SLB will no longer require guarantors for PATH applicants
Minister of Finance and the Public Service, Dr Nigel Clarke.

Starting this September, beneficiaries of the Programme of Advancement Through Health and Education (PATH) who apply to the Students’ Loans Bureau (SLB) will not need guarantors to support their applications.

This was announced by Finance and the Public Service Minister, Dr. the Hon. Nigel Clarke, while opening the Budget Debate in the House of Representatives on Tuesday (March 7).

Clarke said that the ‘no guarantor policy’ reaped success with wards of the State, with the SLB now having 98 applicants from that category, up from 46 a year before.

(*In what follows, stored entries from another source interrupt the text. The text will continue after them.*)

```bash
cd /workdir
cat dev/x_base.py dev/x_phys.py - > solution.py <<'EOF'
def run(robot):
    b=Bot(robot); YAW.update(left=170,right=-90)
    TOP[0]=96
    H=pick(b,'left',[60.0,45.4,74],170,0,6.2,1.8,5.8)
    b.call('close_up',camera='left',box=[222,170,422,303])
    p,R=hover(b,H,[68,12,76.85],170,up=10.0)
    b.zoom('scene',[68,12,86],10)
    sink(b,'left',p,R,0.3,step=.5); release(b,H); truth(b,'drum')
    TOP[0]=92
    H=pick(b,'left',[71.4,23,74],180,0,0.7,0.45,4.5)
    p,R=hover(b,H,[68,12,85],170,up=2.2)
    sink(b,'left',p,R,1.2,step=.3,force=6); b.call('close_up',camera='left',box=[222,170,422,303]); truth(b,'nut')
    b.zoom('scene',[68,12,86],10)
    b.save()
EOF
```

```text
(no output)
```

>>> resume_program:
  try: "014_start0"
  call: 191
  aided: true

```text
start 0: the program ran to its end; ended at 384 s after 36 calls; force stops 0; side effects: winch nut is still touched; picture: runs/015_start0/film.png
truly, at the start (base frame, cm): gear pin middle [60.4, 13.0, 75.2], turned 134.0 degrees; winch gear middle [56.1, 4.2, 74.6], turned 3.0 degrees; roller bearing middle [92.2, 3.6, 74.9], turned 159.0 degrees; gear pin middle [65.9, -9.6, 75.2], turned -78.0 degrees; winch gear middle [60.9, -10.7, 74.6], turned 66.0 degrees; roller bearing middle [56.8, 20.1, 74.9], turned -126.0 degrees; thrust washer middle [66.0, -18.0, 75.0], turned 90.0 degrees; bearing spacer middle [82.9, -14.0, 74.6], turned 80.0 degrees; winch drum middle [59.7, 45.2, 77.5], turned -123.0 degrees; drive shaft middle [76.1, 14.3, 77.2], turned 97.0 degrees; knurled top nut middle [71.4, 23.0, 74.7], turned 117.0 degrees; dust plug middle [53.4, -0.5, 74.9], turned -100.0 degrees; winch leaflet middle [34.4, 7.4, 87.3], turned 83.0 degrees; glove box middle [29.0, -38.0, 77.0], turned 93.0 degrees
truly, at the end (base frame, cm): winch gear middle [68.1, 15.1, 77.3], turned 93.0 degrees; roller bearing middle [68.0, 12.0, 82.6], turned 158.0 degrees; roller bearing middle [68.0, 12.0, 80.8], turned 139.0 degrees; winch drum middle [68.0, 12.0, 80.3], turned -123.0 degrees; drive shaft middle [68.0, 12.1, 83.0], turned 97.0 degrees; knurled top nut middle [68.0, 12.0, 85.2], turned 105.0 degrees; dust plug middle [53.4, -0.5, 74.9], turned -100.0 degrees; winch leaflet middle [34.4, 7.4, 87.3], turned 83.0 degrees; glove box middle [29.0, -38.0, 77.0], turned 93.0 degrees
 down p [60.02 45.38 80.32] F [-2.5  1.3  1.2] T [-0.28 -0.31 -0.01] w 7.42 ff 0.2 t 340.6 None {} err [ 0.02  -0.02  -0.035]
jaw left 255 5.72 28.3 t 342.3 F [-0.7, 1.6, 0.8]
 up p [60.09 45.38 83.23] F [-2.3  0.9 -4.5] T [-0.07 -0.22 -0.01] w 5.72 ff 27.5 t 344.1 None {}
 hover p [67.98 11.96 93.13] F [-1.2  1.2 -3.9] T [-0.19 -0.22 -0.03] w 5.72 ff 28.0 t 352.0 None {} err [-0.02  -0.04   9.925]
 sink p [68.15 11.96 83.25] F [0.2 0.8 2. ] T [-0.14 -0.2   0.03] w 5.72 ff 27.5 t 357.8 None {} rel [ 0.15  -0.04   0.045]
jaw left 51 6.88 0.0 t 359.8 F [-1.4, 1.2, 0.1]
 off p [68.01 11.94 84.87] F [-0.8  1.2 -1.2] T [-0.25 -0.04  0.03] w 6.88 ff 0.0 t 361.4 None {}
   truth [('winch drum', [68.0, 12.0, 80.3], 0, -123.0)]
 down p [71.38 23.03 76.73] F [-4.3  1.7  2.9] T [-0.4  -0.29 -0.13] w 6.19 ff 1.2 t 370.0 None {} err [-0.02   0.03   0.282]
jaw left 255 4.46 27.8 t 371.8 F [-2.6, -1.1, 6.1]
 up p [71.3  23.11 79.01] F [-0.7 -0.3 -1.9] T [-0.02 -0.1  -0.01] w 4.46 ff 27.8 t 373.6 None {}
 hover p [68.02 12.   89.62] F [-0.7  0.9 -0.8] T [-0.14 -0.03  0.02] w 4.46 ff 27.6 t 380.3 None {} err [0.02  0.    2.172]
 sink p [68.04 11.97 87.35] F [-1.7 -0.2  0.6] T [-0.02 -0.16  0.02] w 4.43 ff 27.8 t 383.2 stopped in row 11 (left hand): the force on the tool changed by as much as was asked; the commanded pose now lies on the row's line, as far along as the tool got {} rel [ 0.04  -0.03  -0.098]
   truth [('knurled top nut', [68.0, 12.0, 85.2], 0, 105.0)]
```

In addition to extending the policy to PATH beneficiaries, the Minister announced that for fiscal year 2023/24, the SLB plans to make an additional 4,200 grants of $60,000 available to students from PATH households or from households with income of less than $1.5 million.

These students will also benefit from a waiver of application fees to access loans from the SLB.

“Madame Speaker, we are preserving, maintaining, increasing and sharing the gains of economic reform and economic recovery,” Clarke said.

He also highlighted the continued improvements in operations at the SLB.

The first phase of implementation of a new loan management system, which was launched in June 2022, has allowed for all applications and supporting documents to be submitted online.

The minister informed that full implementation of the loan management system will be completed during the 2023/24 fiscal year and will include online loan repayment, online loan balance queries, and online loan statements.

Clarke told the House that during 2022/23, a total of 7,111 SLB customers benefited from a two per cent point reduction in the interest rate on their loans by remaining current with the SLB.

“By adjusting the payment allocation policy to apply payments to the oldest billed amount first, delinquency rate has improved by 2.2 per cent,” the minister told the House.